PayPal donations via homecomingcommittee.com will help fund Fristkt Kopplat, halften brunnet and a few other ventures, including a 2014 show shrouded in secrecy; MacGuffin, a November exhibit at the Fort Worth gallery And X art gallery that, Brown said, “will involve a hot tub”; and The Eagle Has Landed.

Reflecting HOMECOMING!’s dedication to affecting the cultural conversation, the group’s art always contains a public aspect. The Eagle Has Landed is no different. Through the big, red artwork, the committee hopes to convert more Fort Worthians into art lovers by getting them thinking about public art: what it does, what it doesn’t do, what it should do, what it shouldn’t do, what it’s good for, what it means.

“We want to reignite the interest in art in this city and remind everyone why it’s so important and why it’s so great,” Nowlin said. “Just by having that one man on the street see it –– and recognize it and have this moment of excitement about it –– that’s all it takes. That’s all we’re asking for.”

The piece, Brown added, neatly represents the fiery debate about public art in Fort Worth and arts funding in general. Last week, for the first time in five years, the Fort Worth City Council voted to increase financial support for the Arts Council of Fort Worth, the 50-year-old nonprofit that manages FWPA and distributes taxpayer money to several dozen Tarrant County arts institutions, including Amon Carter Museum, Fort Worth Opera, and Texas Ballet Theater. And though the arts council will see its coffers increase $600,310 to $1.4 million total, $400,000 of that will come from the gas well and mineral lease trust fund, a resource that may dwindle soon –– the natural gas in the Barnett Shale, scientists say, is far from unlimited (“Shale Game,” March 13).

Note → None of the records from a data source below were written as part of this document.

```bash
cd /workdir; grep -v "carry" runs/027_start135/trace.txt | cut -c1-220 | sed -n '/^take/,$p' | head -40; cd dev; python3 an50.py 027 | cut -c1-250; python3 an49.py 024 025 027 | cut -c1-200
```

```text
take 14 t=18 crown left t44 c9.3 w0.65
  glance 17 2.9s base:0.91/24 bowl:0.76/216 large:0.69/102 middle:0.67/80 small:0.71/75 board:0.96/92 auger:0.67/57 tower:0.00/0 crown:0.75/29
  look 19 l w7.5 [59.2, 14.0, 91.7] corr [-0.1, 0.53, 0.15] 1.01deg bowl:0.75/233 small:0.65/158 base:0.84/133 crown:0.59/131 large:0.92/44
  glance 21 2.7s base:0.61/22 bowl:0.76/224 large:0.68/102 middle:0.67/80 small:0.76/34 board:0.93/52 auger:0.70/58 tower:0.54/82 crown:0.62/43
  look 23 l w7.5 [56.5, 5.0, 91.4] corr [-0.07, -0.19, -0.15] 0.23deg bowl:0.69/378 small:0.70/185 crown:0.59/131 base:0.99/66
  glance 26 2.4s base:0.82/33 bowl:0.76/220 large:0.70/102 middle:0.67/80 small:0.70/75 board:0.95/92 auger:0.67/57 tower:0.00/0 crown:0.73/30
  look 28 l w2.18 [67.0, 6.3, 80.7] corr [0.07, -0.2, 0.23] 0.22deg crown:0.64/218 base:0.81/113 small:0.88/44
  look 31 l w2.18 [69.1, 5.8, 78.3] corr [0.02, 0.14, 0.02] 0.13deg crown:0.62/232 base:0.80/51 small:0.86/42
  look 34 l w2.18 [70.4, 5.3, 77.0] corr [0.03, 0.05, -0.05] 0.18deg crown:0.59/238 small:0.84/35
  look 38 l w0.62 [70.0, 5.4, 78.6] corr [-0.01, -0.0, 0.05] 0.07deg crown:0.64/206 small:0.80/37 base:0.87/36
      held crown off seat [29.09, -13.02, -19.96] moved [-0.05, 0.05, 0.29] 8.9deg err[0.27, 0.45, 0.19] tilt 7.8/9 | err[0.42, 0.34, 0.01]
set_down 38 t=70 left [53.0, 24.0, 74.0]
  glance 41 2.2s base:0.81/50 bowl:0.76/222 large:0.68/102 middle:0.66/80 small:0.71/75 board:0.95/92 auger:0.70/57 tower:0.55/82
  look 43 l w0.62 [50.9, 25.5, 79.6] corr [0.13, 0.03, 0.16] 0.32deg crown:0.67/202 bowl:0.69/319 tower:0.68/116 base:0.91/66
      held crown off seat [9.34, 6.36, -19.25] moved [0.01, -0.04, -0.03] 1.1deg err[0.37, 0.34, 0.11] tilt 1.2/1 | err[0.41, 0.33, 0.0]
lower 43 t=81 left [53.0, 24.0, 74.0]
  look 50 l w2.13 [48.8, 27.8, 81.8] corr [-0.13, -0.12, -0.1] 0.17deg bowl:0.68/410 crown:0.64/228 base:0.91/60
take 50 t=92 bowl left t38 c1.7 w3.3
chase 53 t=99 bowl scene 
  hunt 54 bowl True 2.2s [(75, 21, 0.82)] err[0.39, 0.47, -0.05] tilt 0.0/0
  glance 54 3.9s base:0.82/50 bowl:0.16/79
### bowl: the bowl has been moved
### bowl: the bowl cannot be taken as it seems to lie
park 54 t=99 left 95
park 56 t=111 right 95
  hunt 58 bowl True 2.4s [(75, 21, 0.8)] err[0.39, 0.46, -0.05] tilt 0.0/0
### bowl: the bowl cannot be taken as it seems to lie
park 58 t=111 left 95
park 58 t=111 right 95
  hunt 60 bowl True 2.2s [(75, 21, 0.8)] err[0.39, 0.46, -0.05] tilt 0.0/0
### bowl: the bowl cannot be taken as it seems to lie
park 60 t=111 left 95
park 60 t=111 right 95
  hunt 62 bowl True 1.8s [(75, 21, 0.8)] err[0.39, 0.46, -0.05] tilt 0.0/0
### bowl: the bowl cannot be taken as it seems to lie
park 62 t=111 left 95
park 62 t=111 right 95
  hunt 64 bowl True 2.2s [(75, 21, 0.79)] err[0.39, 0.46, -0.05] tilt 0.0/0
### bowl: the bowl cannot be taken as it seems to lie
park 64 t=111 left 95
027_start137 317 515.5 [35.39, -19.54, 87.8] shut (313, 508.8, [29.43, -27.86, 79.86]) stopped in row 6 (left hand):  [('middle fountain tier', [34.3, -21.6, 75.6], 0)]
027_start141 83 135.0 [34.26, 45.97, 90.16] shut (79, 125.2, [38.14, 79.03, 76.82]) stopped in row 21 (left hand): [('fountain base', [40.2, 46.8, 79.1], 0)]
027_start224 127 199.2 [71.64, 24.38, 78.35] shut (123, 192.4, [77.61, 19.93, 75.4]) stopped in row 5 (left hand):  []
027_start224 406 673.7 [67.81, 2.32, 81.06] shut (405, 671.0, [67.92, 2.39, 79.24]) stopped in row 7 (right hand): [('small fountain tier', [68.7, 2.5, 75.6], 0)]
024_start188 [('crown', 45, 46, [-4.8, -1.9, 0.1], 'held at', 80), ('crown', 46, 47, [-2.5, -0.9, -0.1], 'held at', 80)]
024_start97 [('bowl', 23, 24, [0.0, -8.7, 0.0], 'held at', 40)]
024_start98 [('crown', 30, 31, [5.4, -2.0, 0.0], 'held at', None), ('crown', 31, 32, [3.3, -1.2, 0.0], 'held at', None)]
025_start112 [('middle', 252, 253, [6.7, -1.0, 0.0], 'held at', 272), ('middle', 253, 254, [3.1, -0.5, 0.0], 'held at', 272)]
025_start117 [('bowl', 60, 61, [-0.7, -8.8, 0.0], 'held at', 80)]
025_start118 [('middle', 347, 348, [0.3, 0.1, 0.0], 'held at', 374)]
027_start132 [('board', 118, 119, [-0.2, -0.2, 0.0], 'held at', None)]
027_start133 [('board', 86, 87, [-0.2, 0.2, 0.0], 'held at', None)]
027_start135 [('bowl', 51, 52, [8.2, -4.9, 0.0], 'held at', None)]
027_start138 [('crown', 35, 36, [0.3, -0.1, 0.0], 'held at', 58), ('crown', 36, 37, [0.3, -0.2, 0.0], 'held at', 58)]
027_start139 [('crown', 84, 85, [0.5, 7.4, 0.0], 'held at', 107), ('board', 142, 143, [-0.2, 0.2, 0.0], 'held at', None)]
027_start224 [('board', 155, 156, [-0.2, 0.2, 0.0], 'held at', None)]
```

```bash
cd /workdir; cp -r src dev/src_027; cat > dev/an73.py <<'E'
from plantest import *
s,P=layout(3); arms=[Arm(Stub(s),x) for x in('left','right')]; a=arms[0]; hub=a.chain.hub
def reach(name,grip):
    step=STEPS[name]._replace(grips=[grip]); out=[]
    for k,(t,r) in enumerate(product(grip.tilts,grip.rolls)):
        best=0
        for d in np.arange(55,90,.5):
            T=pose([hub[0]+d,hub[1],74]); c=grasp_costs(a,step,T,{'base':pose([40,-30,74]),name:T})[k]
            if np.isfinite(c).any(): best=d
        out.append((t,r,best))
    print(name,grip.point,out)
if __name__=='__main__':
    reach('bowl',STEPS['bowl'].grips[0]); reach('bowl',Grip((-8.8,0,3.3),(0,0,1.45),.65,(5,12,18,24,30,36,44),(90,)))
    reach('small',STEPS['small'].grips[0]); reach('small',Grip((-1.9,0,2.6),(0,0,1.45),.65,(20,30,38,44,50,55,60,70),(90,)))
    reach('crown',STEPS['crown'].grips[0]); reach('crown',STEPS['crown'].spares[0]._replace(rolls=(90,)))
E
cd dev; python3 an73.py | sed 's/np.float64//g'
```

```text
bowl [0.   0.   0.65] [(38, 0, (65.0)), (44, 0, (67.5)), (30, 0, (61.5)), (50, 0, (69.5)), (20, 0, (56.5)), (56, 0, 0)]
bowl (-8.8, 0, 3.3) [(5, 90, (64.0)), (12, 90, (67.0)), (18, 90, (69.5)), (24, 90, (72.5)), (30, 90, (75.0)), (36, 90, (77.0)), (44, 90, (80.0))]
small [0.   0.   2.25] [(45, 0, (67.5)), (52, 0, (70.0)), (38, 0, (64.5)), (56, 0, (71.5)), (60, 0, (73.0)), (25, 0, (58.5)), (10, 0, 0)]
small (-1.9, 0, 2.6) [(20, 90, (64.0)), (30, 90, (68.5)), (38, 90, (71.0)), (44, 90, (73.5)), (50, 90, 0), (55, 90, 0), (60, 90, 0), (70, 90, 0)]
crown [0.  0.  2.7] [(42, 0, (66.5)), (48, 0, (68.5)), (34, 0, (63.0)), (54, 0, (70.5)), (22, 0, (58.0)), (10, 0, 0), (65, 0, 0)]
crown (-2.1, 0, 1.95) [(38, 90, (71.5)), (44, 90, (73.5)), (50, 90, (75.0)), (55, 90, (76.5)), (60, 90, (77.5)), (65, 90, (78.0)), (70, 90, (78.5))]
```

“Just because we take away public arts doesn’t mean more potholes are going to be fixed,” Brown said.

The sculptural facet of The Eagle Has Landed is “about 80 percent” complete, Nowlin said. The committee hopes to inflate the piece next weekend. “If that’s successful, then we will then start scheduling the dates for the locations,” she said.

HOMECOMING!’s goal is to begin exhibiting the mobile before Nov. 5, when the council votes on a bond package that may affect FWPA funding.